歯科用語集
2025年10月28日

片顎

「片顎」とは?歯科用語の解説と症例を紹介

PICK UP
【便利】歯科用語をイッパツ変換できるユーザー辞書を無料配布
【速報】令和8年度診療報酬改定の骨子判明:歯科はプラス0.31%、物価高・賃上げへの「二段構え」の支援策が柱に

定義・語源

片顎(かたあご)とは、顎の一方、すなわち右顎または左顎に関連する用語である。通常、片顎は顎関節や咀嚼機能において特定の側の障害や異常を示す際に使用される。語源は「片」が「一方」を意味し、「顎」は「あご」を指すことから成り立っている。片顎は、特に顎関節症や歯科矯正治療において重要な概念であり、臨床現場での診断や治療方針に影響を与える。


臨床における位置づけ・判断基準

臨床において片顎は、顎関節や咀嚼機能の評価において重要な役割を果たす。片顎の異常は、顎関節症や歯列不正、さらには咀嚼障害を引き起こす可能性があるため、歯科医師は患者の症状や状態を詳細に評価する必要がある。判断基準としては、片顎の動きの制限、痛みの有無、顎関節の音(クリック音やポッピング音)などが挙げられる。これらの情報を基に、適切な治療法や管理方法を選定することが求められる。

関連用語・類義語との違い

片顎に関連する用語としては、顎関節症、咀嚼筋、歯列不正などがある。顎関節症は、片顎の異常が原因で発生することが多く、痛みや機能障害を伴う。咀嚼筋は、顎の動きを助ける筋肉であり、片顎の機能に直接影響を与える。また、歯列不正は、片顎の位置や形状に関連していることが多く、矯正治療の対象となる。これらの用語は、片顎の理解を深めるために重要であり、臨床現場での診断や治療においても密接に関連している。

1Dプレミアム
1Dプレミアム

関連ニュース

片顎の診断と処置。歯科臨床で役立つ症例と術式の判断ポイント

片顎の診断と処置。歯科臨床で役立つ症例と術式の判断ポイント

片顎の定義と臨床的意義片顎とは、上下の顎のうち一方の顎に関連する症状や疾患を指す。一般的には、片側の顎に痛みや機能障害が生じることが多く、これにより患者の咀嚼や発音に影響を及ぼす。片顎の症状は、歯科医師が診断する際に重要な手がかりとなるため、臨床現場ではその理解が不可欠である。片顎の症状には、顎関節症、歯の痛み、顎の不正咬合などが含まれる。これらの症状は、患者の生活の質に大きな影響を与えるため、早期の診断と適切な処置が求められる。片顎に関連する症状と診断方法片顎に関連する主な症状としては、顎の痛み、開口障害、咀嚼時の違和感などが挙げられる。

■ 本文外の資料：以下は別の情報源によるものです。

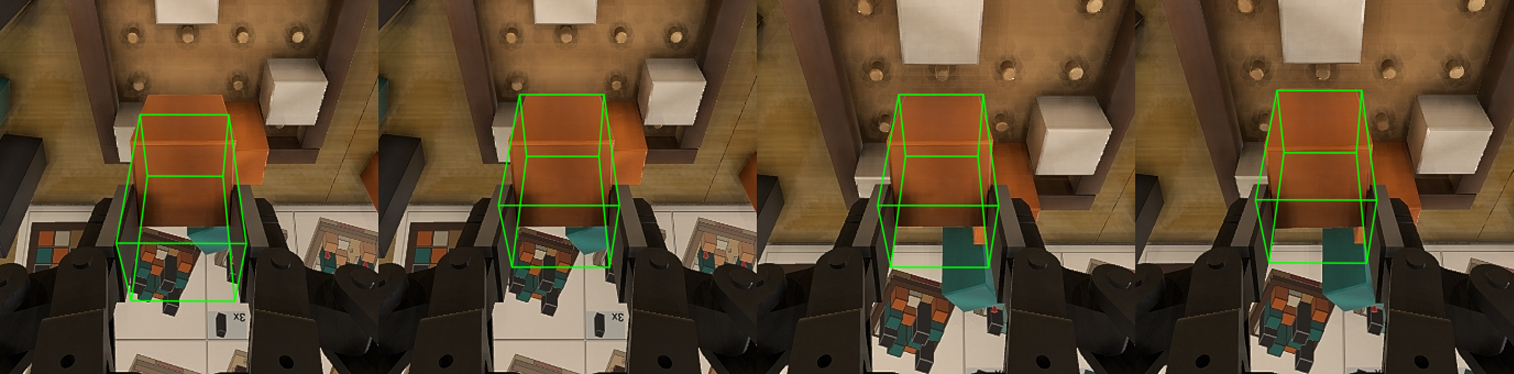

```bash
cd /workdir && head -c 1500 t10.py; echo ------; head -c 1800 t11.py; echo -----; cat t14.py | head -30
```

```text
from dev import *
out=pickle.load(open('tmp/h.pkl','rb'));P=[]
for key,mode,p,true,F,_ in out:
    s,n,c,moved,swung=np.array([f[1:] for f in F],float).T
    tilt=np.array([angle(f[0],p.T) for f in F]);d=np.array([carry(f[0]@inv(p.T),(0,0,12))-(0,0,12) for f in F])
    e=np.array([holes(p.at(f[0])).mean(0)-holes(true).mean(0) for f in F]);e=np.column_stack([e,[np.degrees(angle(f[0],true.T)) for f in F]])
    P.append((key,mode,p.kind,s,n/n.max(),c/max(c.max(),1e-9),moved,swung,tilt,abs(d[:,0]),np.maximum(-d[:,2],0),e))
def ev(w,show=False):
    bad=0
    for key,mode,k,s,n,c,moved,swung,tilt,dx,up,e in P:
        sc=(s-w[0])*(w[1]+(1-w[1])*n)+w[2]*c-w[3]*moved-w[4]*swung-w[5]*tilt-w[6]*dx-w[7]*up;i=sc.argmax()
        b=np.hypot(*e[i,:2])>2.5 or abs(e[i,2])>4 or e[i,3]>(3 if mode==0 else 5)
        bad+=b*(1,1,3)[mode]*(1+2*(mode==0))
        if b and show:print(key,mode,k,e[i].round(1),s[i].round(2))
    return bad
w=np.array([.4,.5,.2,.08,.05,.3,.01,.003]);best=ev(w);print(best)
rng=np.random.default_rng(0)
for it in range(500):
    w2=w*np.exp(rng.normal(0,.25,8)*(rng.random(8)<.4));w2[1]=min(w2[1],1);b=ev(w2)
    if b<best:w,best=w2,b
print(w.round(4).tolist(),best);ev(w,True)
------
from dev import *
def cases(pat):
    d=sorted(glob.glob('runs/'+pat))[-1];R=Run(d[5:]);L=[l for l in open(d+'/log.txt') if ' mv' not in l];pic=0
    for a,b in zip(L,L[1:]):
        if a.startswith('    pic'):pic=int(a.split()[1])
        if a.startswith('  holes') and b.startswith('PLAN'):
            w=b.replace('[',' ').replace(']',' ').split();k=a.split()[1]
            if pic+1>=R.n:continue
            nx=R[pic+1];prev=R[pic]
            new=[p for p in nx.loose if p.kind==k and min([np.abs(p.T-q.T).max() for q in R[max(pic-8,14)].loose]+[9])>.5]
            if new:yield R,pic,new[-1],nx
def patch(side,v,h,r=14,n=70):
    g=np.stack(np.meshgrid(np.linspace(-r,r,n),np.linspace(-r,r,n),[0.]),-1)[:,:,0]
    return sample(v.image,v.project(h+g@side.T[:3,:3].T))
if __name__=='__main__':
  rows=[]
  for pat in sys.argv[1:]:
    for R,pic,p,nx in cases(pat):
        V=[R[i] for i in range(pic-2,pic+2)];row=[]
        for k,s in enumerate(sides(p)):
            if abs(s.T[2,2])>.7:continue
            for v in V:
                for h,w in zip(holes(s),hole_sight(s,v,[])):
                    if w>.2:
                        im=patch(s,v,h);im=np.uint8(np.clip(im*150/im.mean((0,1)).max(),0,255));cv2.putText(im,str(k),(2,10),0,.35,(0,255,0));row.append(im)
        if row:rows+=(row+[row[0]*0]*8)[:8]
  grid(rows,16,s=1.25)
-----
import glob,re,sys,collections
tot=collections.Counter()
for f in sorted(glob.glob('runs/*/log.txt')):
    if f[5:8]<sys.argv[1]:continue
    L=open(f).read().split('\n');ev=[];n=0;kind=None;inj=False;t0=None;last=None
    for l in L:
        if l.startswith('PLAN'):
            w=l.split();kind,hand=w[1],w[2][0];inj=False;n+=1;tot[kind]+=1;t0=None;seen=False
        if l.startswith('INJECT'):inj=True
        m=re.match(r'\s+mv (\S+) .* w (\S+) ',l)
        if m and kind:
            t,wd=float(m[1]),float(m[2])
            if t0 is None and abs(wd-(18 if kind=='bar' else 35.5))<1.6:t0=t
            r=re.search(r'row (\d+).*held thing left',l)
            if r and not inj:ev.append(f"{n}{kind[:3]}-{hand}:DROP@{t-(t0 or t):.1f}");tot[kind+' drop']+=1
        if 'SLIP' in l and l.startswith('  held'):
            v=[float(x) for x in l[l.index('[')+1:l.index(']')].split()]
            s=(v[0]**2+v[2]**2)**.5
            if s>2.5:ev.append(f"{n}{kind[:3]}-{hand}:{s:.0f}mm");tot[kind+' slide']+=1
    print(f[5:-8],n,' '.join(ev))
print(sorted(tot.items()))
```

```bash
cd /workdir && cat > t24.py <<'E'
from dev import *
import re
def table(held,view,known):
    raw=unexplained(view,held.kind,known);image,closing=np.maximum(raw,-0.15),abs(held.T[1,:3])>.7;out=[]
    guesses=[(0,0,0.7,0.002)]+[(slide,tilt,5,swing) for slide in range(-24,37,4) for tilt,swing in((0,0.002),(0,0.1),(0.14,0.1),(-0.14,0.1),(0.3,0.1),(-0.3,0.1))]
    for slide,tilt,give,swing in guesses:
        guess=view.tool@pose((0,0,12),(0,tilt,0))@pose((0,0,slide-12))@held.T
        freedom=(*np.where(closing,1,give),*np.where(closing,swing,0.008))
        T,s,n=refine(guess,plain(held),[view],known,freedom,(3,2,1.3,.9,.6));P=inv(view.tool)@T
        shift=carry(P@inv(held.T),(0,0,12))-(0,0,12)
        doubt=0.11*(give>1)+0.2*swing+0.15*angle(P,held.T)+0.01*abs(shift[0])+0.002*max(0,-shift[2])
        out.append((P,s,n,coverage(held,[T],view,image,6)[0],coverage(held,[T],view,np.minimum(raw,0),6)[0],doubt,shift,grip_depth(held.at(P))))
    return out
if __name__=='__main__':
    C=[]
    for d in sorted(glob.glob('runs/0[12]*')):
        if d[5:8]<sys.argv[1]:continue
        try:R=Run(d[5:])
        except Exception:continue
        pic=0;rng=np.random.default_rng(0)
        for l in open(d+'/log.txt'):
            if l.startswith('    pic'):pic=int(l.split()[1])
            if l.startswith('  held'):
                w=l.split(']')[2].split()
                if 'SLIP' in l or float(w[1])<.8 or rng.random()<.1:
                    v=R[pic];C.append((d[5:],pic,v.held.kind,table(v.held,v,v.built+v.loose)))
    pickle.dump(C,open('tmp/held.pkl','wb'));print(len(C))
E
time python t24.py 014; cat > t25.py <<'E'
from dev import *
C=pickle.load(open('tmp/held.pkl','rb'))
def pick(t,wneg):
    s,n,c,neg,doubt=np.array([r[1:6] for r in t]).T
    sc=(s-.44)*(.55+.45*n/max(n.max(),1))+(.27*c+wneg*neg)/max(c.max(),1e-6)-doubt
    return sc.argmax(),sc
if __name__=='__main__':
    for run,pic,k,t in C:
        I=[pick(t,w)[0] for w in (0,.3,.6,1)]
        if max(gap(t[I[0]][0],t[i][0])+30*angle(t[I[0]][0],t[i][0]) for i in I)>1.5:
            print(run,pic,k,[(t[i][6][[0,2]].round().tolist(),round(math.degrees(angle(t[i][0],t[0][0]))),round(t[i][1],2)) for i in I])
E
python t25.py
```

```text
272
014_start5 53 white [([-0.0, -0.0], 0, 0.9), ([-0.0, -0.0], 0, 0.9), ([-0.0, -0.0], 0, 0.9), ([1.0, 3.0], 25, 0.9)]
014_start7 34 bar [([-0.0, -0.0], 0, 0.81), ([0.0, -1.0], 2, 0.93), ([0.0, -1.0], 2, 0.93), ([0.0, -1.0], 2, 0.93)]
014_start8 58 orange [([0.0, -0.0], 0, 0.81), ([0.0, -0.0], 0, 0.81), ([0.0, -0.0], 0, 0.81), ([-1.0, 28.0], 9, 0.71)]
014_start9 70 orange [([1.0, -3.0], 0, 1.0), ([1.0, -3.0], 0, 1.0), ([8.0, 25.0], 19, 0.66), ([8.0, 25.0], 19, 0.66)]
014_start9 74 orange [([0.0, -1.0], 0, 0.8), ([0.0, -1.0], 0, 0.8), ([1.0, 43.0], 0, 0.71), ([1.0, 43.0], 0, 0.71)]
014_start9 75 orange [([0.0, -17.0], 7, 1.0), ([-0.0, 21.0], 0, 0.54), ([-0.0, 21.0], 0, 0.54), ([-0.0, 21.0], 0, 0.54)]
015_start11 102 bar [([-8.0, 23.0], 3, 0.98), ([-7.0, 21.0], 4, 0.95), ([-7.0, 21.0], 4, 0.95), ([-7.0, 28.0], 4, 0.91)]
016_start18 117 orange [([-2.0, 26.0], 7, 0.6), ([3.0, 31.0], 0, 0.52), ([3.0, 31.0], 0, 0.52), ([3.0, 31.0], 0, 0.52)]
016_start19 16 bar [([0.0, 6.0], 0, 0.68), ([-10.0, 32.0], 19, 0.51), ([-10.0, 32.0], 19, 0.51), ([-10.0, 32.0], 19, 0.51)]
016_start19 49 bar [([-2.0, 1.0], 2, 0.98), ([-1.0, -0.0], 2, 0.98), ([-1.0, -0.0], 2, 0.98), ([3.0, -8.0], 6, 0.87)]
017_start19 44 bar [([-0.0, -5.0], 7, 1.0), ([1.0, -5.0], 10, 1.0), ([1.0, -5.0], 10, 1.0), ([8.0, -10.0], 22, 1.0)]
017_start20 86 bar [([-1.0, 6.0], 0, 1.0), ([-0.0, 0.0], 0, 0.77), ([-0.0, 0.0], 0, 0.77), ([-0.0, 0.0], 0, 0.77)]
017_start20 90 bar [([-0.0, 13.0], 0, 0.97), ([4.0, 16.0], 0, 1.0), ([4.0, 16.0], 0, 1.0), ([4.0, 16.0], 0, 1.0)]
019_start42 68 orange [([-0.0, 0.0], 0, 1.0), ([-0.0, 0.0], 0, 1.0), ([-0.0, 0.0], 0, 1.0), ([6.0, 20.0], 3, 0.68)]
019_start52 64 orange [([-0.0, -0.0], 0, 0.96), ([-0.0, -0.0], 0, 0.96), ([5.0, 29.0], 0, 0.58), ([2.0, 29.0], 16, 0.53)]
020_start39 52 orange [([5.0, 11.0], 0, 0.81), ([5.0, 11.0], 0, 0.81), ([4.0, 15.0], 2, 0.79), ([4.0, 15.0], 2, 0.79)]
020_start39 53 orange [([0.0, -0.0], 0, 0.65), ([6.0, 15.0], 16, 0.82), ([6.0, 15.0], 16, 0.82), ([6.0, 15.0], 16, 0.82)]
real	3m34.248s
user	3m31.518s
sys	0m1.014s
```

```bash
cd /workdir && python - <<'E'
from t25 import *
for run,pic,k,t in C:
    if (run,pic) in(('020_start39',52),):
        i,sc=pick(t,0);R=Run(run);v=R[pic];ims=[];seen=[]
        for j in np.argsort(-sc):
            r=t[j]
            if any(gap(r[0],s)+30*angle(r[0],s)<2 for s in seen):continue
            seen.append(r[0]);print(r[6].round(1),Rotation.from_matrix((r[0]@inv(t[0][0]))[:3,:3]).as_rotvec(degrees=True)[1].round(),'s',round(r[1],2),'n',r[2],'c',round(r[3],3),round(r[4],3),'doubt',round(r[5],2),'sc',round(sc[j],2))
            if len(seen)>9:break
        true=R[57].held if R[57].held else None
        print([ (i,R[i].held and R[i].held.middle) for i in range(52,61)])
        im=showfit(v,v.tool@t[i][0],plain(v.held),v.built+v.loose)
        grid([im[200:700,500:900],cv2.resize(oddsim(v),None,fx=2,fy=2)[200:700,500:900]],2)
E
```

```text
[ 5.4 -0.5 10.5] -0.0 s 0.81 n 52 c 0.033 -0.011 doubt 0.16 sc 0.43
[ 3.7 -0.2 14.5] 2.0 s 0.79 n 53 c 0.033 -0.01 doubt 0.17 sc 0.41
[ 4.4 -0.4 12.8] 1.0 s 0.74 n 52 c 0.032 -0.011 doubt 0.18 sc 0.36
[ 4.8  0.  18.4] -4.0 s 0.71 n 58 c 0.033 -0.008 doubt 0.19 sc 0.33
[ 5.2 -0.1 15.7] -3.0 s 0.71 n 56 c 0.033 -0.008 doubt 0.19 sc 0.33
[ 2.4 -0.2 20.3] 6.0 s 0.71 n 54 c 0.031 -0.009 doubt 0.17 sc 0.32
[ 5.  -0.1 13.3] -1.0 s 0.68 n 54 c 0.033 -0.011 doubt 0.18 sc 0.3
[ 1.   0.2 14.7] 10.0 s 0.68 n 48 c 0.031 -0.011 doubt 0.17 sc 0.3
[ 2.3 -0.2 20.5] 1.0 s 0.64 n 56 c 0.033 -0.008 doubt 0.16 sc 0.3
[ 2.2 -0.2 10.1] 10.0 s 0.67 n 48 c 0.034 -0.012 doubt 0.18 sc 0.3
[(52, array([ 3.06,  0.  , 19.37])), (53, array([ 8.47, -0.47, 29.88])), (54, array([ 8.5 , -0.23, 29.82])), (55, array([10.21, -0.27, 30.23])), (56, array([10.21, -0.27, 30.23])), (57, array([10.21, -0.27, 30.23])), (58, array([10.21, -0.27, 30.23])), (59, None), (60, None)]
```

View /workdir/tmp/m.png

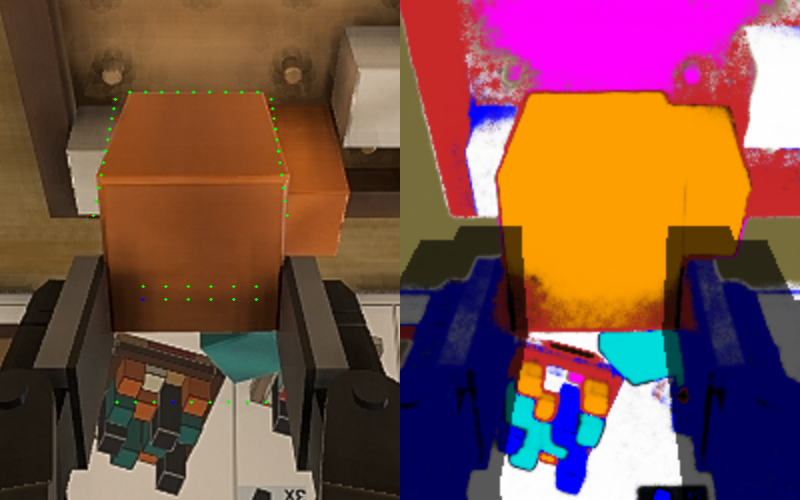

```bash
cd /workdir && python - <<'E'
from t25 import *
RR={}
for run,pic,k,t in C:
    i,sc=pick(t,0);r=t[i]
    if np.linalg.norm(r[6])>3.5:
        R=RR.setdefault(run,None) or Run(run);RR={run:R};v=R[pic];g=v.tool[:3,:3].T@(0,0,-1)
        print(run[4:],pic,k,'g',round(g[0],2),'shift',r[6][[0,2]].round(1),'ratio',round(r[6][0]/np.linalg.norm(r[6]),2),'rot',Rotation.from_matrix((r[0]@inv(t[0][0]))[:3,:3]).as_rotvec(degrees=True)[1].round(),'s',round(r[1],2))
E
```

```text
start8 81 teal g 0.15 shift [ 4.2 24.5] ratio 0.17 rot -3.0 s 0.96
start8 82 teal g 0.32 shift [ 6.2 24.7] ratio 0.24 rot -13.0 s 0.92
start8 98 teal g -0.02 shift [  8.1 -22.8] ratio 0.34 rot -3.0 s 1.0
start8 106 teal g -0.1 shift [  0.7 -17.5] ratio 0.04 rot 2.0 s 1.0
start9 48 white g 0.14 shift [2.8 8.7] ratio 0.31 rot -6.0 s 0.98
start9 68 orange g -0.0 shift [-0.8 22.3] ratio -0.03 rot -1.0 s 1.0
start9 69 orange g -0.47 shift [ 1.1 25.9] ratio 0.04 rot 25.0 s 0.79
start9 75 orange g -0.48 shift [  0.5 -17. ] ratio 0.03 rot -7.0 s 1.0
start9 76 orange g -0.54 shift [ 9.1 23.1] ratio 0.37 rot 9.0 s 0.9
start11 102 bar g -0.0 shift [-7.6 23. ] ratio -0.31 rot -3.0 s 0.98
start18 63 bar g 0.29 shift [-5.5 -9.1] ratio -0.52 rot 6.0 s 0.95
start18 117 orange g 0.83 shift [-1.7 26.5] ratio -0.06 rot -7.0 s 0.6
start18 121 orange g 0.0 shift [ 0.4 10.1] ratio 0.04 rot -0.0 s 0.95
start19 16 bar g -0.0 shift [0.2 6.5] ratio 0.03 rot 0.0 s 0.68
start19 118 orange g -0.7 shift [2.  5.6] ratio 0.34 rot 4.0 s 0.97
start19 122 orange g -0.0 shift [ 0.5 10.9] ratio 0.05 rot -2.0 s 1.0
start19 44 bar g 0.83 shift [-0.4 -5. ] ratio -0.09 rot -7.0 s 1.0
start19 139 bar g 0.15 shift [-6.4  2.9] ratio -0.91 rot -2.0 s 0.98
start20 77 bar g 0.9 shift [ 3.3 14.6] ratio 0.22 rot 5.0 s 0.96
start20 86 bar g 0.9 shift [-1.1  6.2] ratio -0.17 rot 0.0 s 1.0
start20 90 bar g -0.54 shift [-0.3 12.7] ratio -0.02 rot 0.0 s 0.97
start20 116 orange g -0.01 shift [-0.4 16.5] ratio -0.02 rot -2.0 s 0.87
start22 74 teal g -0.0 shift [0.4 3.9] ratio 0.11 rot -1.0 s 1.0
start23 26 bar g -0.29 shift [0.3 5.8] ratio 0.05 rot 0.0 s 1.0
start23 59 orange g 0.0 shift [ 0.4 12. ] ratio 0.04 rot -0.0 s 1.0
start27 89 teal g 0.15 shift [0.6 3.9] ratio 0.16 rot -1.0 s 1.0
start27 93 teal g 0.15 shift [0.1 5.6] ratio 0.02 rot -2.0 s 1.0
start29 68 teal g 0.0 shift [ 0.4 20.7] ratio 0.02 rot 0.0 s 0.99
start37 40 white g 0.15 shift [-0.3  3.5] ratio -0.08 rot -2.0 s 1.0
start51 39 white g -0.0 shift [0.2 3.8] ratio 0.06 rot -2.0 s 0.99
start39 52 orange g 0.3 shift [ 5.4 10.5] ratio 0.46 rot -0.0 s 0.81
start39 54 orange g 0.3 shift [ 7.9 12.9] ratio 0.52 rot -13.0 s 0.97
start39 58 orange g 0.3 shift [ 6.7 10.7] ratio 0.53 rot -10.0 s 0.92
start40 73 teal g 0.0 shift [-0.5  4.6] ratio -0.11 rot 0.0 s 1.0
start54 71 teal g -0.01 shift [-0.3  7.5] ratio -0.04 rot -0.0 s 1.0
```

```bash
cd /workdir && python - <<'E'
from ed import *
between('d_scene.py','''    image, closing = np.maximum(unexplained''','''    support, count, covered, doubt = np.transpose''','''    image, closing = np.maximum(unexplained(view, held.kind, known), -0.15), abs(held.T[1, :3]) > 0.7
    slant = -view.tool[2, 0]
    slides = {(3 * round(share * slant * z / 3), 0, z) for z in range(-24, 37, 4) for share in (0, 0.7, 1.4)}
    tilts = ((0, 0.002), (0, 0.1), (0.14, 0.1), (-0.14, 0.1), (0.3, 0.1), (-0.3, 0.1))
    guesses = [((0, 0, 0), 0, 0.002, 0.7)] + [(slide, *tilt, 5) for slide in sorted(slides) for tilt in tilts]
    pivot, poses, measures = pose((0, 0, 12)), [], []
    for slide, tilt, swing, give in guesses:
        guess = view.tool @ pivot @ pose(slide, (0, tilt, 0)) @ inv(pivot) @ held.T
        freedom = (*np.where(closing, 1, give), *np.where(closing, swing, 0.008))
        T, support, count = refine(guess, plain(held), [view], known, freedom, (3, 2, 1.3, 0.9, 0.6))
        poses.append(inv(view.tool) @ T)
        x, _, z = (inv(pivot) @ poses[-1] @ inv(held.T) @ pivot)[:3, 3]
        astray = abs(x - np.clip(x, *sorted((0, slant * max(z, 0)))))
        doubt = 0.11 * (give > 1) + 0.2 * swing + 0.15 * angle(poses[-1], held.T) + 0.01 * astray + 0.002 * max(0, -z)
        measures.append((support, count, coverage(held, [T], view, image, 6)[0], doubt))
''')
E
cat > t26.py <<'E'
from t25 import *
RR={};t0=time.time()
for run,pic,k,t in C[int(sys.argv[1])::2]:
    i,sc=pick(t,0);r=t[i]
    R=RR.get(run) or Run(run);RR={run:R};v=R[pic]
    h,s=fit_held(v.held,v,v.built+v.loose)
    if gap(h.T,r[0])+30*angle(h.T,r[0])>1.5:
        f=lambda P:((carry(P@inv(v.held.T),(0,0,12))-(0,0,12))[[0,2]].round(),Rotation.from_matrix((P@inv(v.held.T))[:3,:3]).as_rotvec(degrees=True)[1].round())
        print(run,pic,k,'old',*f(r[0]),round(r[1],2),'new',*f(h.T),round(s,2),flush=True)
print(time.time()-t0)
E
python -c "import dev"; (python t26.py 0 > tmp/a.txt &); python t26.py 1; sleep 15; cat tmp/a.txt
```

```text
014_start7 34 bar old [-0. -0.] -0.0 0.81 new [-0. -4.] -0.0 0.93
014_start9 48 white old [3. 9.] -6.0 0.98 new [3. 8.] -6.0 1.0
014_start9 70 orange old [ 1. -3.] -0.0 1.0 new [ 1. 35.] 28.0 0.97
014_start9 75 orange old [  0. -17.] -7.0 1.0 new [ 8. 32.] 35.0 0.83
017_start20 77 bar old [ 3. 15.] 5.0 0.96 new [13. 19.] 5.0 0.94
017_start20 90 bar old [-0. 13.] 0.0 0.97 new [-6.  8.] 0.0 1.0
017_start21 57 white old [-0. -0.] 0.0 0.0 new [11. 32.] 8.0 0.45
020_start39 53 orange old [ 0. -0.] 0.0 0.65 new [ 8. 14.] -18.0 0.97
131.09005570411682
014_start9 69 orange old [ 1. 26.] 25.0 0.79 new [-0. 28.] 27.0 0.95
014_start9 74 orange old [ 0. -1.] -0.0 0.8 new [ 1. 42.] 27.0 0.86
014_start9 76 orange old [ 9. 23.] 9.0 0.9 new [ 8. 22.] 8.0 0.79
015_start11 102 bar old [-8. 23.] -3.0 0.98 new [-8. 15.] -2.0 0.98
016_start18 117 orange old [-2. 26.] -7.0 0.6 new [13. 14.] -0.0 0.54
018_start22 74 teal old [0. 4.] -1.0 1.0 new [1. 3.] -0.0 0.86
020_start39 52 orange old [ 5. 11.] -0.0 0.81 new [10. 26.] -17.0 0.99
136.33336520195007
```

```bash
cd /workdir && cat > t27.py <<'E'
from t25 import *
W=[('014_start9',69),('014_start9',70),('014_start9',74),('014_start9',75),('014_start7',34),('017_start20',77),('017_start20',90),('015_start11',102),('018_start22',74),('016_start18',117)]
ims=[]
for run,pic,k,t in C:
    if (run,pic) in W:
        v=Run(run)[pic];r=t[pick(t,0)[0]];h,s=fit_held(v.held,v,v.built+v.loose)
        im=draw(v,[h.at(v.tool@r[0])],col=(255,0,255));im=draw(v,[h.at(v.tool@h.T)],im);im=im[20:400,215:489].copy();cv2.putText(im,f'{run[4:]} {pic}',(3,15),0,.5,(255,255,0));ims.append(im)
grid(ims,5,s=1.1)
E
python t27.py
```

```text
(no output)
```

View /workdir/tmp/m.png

これらの症状は、顎関節や周囲の筋肉に問題がある場合に見られることが多い。診断には、視診、触診、そして必要に応じてX線検査やMRIなどの画像診断が用いられる。特に、顎関節症の場合、関節の動きや音を確認することが重要である。これにより、適切な処置や術式を選択するための判断材料が得られる。片顎の処置と術式の選択片顎に対する処置は、症状の原因に応じて異なる。例えば、顎関節症の場合、初期治療としてはマウスピースの装着や物理療法が推奨される。また、痛みが強い場合には、鎮痛剤や抗炎症薬の処方が行われることもある。さらに、症状が改善しない場合には、外科的な術式が検討されることもある。これには、顎関節の洗浄や修復手術が含まれる。術式の選択は、患者の状態や症状の重症度に基づいて行われるため、慎重な判断が求められる。片顎の処置におけるメリットとデメリット片顎の処置には、様々なメリットとデメリットが存在する。例えば、非侵襲的な治療法は、患者にとって身体的負担が少なく、回復も早いというメリットがある。一方で、症状が改善しない場合には、より侵襲的な治療が必要となることがあるため、デメリットも考慮しなければならない。また、外科的な処置には、術後の合併症や再発のリスクが伴うため、患者に対して十分な説明と同意を得ることが重要である。片顎の治療における注意点とコツ片顎の治療を行う際には、いくつかの注意点がある。まず、患者の症状や生活習慣を十分に把握することが重要である。これにより、個別に適した治療法を選択することができる。さらに、治療後のフォローアップも欠かせない。症状の経過を観察し、必要に応じて治療方針を見直すことが、再発防止につながる。片顎に関する最新の研究と今後の展望片顎に関する研究は進展しており、新しい治療法や診断技術が次々と発表されている。特に、顎関節症に関する研究では、心理的要因や生活習慣が症状に与える影響が注目されている。今後は、これらの知見を基に、より効果的な治療法の開発が期待される。また、歯科医師や歯科衛生士が最新の情報を常にアップデートし、患者に最適な治療を提供することが求められる。
1D編集部
2024年6月1日
InvisalignGOはGPでもできる矯正治療か?

InvisalignGOはGPでもできる矯正治療か?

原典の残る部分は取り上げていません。